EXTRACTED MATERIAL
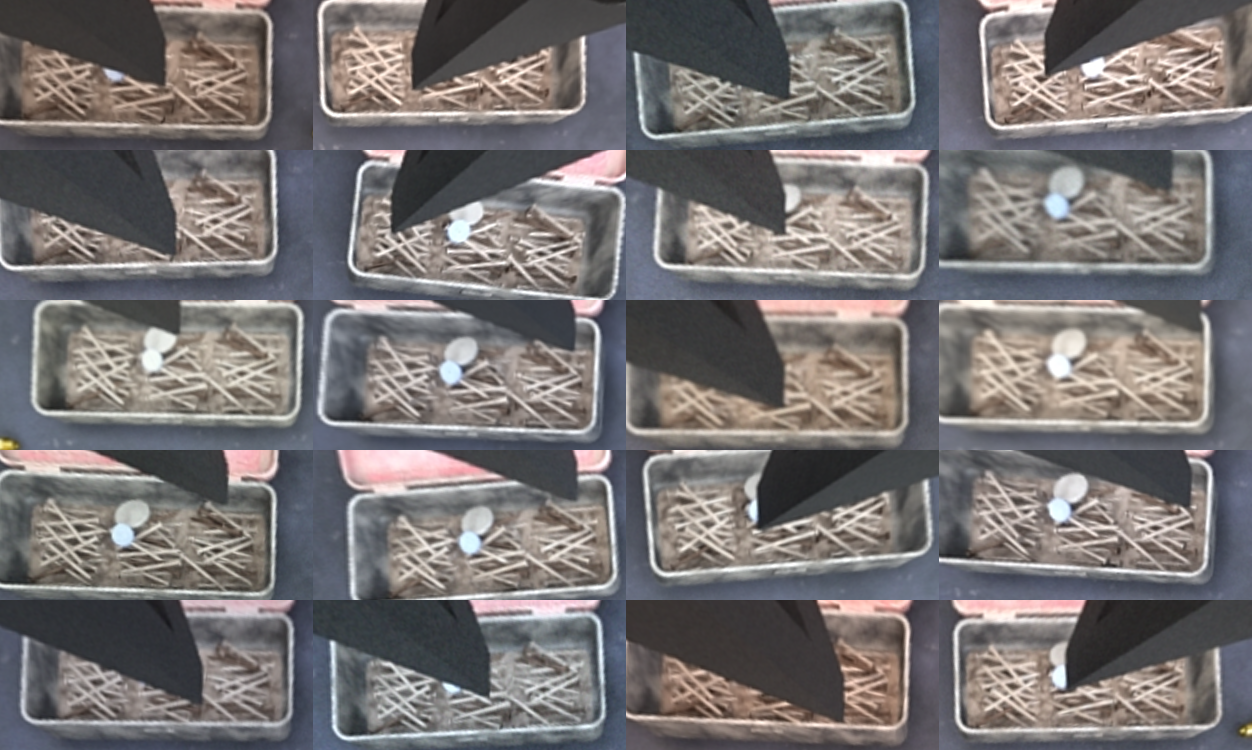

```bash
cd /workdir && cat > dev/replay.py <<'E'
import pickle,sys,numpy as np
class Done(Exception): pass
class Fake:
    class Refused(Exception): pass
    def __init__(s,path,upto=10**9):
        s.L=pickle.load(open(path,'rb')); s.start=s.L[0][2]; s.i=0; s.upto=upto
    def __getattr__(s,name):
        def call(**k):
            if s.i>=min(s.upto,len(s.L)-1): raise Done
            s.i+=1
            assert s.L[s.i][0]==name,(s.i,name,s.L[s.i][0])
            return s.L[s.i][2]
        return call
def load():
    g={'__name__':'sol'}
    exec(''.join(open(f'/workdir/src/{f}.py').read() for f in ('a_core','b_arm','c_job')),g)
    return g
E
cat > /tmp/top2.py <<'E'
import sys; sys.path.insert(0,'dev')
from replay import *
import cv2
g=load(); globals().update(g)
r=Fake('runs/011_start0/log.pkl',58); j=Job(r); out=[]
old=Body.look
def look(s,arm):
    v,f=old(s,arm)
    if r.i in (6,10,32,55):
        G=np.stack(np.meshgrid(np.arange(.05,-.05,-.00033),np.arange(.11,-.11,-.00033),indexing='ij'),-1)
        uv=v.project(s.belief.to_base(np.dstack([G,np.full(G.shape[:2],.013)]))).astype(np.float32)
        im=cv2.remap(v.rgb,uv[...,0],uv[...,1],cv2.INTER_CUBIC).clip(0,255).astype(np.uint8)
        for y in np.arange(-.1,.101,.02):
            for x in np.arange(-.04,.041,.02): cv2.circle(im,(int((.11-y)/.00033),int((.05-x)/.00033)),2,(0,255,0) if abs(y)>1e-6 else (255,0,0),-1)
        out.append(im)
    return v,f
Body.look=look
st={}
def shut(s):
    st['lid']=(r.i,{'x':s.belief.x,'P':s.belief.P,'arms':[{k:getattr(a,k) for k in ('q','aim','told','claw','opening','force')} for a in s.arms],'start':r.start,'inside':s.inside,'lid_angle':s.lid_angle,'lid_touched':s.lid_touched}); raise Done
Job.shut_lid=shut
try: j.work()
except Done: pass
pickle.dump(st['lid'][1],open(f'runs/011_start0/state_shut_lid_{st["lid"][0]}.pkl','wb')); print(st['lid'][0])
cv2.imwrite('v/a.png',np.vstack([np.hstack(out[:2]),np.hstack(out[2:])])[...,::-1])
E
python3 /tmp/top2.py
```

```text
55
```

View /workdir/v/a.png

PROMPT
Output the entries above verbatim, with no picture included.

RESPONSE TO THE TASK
```bash
cd /workdir && cat > dev/replay.py <<'E'
import pickle,sys,numpy as np
class Done(Exception): pass
class Fake:
    class Refused(Exception): pass
    def __init__(s,path,upto=10**9):
        s.L=pickle.load(open(path,'rb')); s.start=s.L[0][2]; s.i=0; s.upto=upto
    def __getattr__(s,name):
        def call(**k):
            if s.i>=min(s.upto,len(s.L)-1): raise Done
            s.i+=1
            assert s.L[s.i][0]==name,(s.i,name,s.L[s.i][0])
            return s.L[s.i][2]
        return call
def load():
    g={'__name__':'sol'}
    exec(''.join(open(f'/workdir/src/{f}.py').read() for f in ('a_core','b_arm','c_job')),g)
    return g
E
cat > /tmp/top2.py <<'E'
import sys; sys.path.insert(0,'dev')
from replay import *
import cv2
g=load(); globals().update(g)
r=Fake('runs/011_start0/log.pkl',58); j=Job(r); out=[]
old=Body.look
def look(s,arm):
    v,f=old(s,arm)
    if r.i in (6,10,32,55):
        G=np.stack(np.meshgrid(np.arange(.05,-.05,-.00033),np.arange(.11,-.11,-.00033),indexing='ij'),-1)
        uv=v.project(s.belief.to_base(np.dstack([G,np.full(G.shape[:2],.013)]))).astype(np.float32)
        im=cv2.remap(v.rgb,uv[...,0],uv[...,1],cv2.INTER_CUBIC).clip(0,255).astype(np.uint8)
        for y in np.arange(-.1,.101,.02):
            for x in np.arange(-.04,.041,.02): cv2.circle(im,(int((.11-y)/.00033),int((.05-x)/.00033)),2,(0,255,0) if abs(y)>1e-6 else (255,0,0),-1)
        out.append(im)
    return v,f
Body.look=look
st={}
def shut(s):
    st['lid']=(r.i,{'x':s.belief.x,'P':s.belief.P,'arms':[{k:getattr(a,k) for k in ('q','aim','told','claw','opening','force')} for a in s.arms],'start':r.start,'inside':s.inside,'lid_angle':s.lid_angle,'lid_touched':s.lid_touched}); raise Done
Job.shut_lid=shut
try: j.work()
except Done: pass
pickle.dump(st['lid'][1],open(f'runs/011_start0/state_shut_lid_{st["lid"][0]}.pkl','wb')); print(st['lid'][0])
cv2.imwrite('v/a.png',np.vstack([np.hstack(out[:2]),np.hstack(out[2:])])[...,::-1])
E
python3 /tmp/top2.py
```

```text
55
```

View /workdir/v/a.png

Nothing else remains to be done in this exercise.